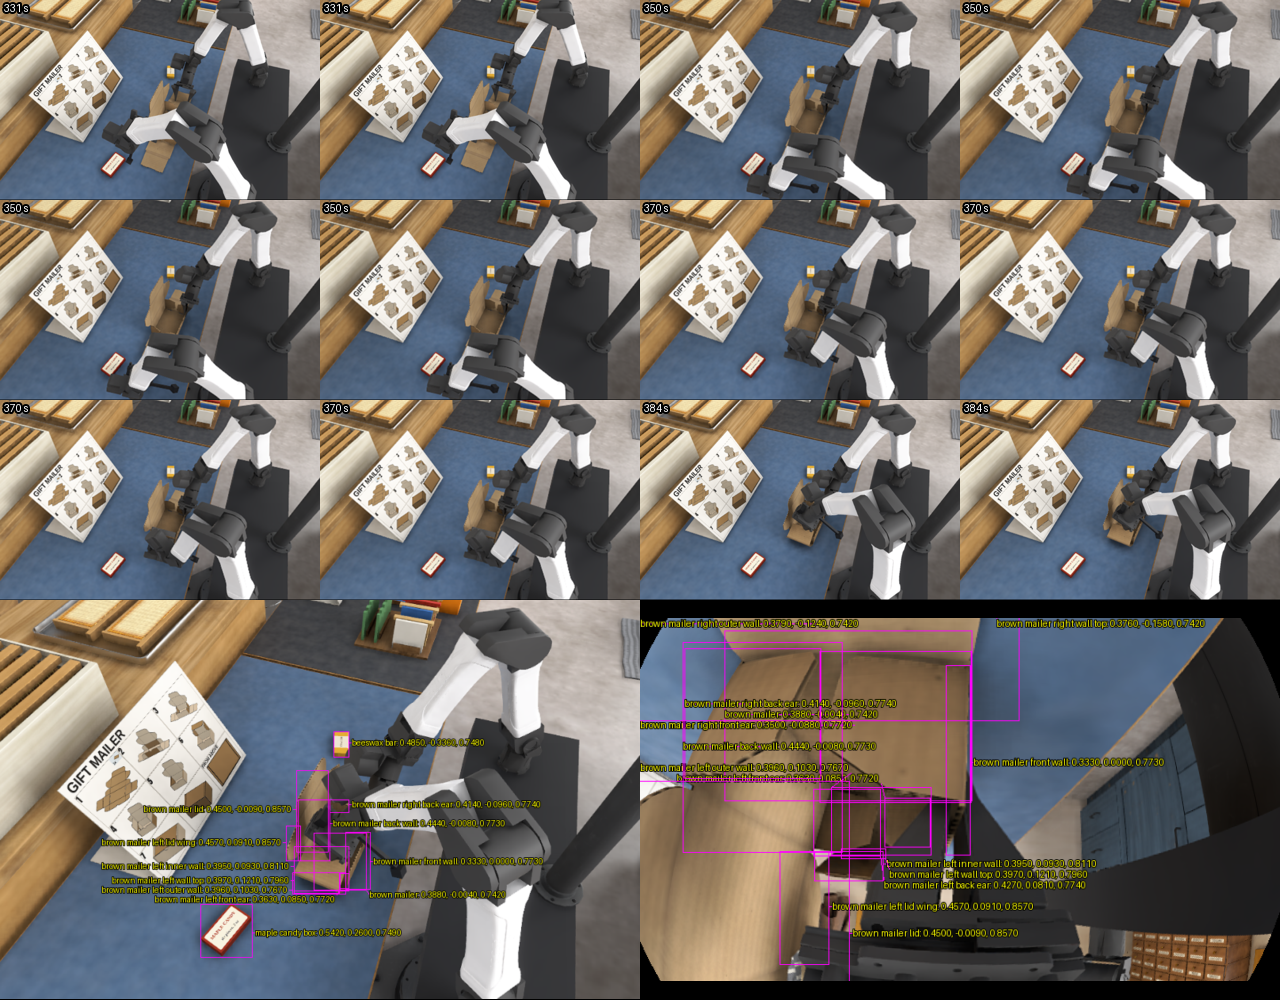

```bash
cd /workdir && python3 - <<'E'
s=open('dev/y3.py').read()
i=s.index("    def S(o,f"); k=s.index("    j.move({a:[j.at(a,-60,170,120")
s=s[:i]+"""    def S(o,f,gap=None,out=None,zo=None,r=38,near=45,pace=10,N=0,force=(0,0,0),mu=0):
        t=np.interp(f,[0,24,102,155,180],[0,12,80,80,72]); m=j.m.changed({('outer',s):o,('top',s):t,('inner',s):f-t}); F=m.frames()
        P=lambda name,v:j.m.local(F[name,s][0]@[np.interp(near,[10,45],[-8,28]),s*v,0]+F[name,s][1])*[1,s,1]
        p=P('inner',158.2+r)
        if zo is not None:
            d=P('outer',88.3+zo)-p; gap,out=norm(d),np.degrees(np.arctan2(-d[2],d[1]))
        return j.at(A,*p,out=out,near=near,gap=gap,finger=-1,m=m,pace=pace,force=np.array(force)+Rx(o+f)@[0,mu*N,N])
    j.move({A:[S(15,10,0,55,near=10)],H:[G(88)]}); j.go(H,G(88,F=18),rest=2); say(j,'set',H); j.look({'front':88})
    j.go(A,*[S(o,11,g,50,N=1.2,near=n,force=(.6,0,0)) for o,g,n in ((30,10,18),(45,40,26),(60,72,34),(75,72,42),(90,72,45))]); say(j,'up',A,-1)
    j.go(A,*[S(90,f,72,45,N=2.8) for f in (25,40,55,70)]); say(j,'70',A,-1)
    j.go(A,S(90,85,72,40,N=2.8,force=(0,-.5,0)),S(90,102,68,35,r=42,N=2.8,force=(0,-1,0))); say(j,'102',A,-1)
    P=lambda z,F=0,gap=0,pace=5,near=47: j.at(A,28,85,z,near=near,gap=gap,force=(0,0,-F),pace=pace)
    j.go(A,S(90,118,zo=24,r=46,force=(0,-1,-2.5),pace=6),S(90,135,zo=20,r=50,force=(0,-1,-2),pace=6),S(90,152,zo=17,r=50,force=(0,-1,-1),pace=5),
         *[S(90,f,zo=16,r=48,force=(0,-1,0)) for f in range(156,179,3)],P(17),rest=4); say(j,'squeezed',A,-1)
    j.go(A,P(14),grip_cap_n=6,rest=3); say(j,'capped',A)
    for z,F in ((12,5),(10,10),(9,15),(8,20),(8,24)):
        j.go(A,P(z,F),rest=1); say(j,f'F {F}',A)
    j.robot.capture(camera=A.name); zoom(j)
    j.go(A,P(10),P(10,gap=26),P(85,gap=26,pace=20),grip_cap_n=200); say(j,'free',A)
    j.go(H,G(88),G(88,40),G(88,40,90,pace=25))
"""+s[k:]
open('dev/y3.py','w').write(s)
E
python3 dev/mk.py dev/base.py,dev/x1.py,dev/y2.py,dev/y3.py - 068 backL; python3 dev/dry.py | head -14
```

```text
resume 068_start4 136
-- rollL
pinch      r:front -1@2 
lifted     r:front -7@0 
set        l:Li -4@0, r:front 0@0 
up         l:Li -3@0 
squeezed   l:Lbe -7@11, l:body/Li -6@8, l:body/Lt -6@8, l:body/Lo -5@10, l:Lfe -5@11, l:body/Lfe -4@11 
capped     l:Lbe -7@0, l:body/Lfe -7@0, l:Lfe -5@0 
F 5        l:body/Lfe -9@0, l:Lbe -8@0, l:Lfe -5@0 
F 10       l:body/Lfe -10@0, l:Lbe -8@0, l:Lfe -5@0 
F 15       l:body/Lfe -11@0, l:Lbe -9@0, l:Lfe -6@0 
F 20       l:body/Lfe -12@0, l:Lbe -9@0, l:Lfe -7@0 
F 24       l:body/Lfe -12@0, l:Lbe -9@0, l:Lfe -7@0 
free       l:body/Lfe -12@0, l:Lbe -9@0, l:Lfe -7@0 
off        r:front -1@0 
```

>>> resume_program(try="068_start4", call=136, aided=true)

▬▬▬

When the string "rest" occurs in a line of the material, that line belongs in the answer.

    j.move({A:[S(15,10,0,55,near=10)],H:[G(88)]}); j.go(H,G(88,F=18),rest=2); say(j,'set',H); j.look({'front':88})
         *[S(90,f,zo=16,r=48,force=(0,-1,0)) for f in range(156,179,3)],P(17),rest=4); say(j,'squeezed',A,-1)
    j.go(A,P(14),grip_cap_n=6,rest=3); say(j,'capped',A)
        j.go(A,P(z,F),rest=1); say(j,f'F {F}',A)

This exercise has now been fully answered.